Este conceito é, por sua vez, consentâneo, com a cultura de valores e de propósito que, cada vez mais, reúne líderes e respectivas organizações em torno de objetivos comuns, numa resposta às principais tendências, desafios e oportunidades que se lhes colocam, na medida em que não parece existir alternativa (ou, em teoria, não deverá existir) a não ser a procura de um alinhamento entre lucro, ética e sustentabilidade.

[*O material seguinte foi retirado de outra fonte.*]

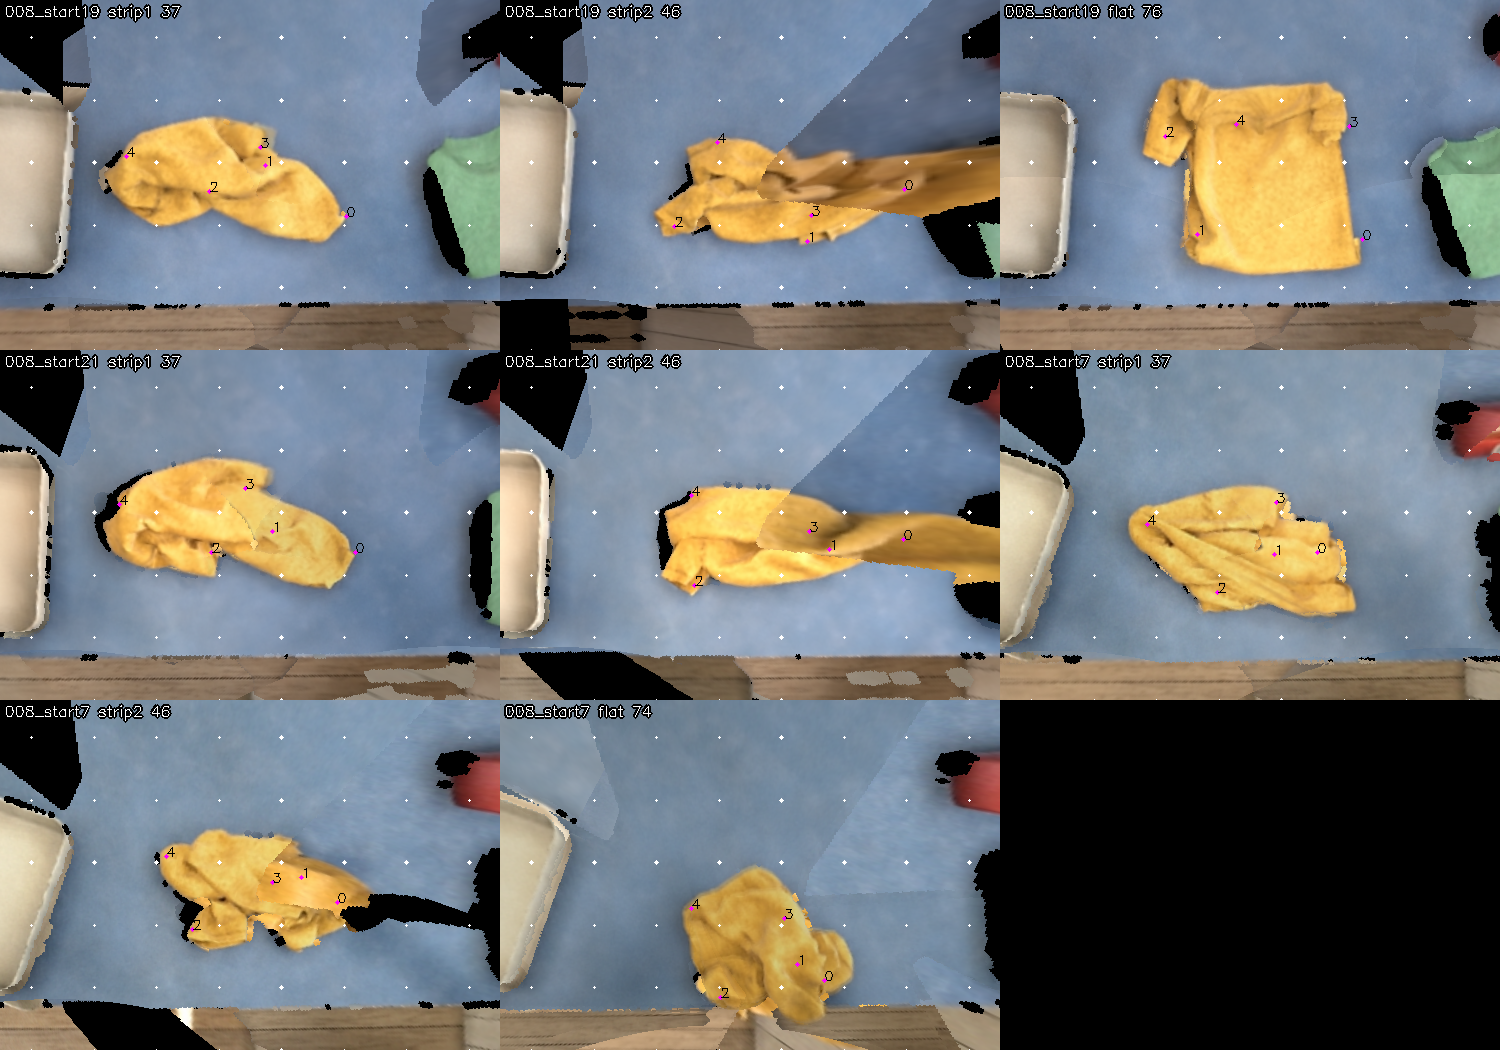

Em 2010, e numa série de artigos publicados na Harvard Business Review, dedicados à “liderança no futuro”, uma das poucas mulheres a merecer genuinamente o epíteto de “guru da gestão”, como já escreveu o The Economist, Rosabeth Moss Kanter, professora, autora de inúmeros best-sellers e responsável pela denominada Advanced Leadership Initiative na própria Universidade de Harvard, onde lecciona há décadas, escrevia:
“Face à turbulência e mudança, a cultura e os valores transformaram-se na maior fonte de continuidade e coerência, renovação e sustentabilidade. Os líderes têm de ser ‘construtores’ de instituições que incutam na organização um significado que inspire hoje e perdure amanhã. [os líderes] Têm de procurar um propósito subjacente e um conjunto de valores fortes que sirva como base para decisões de longo prazo mesmo no meio de tanta volatilidade. Têm também de encontrar um propósito comum e valores universais que unam pessoas extremamente diferentes, ao mesmo tempo que permitam que as suas identidades pessoas sejam expressas e melhoradas. Na verdade, enfatizar o propósito e os valores ajuda os líderes a apoiar e a facilitar redes auto-organizadas que podem responder, de forma célere, à mudança, na medida em que todos partilham a mesma ideia relativamente ao que é certo fazer. (…) Têm de perceber o bem maior, ao mesmo tempo que encontram oportunidades na resolução de problemas societais para criarem inovações que abram portas ao futuro. Têm de procurar parcerias que os ajudem a cumprir missões, impossíveis de serem cumpridas por uma organização só. Têm de perceber o contexto alargado em que operam, ao mesmo tempo que têm de ter a visão para o alterar. A sua competência empresarial ainda é importante, mas ao adicionarem valores societais às avaliações financeiras, conseguirão criar uma instituição humana com significado, diferenciando-se de um mero acumular de activos impessoais”.
Assim escrevia Moss Kanter em 2010. E, até agora, todas as suas sugestões parecem continuar a fazer sentido. Resta saber se os líderes se limitam a lê-la.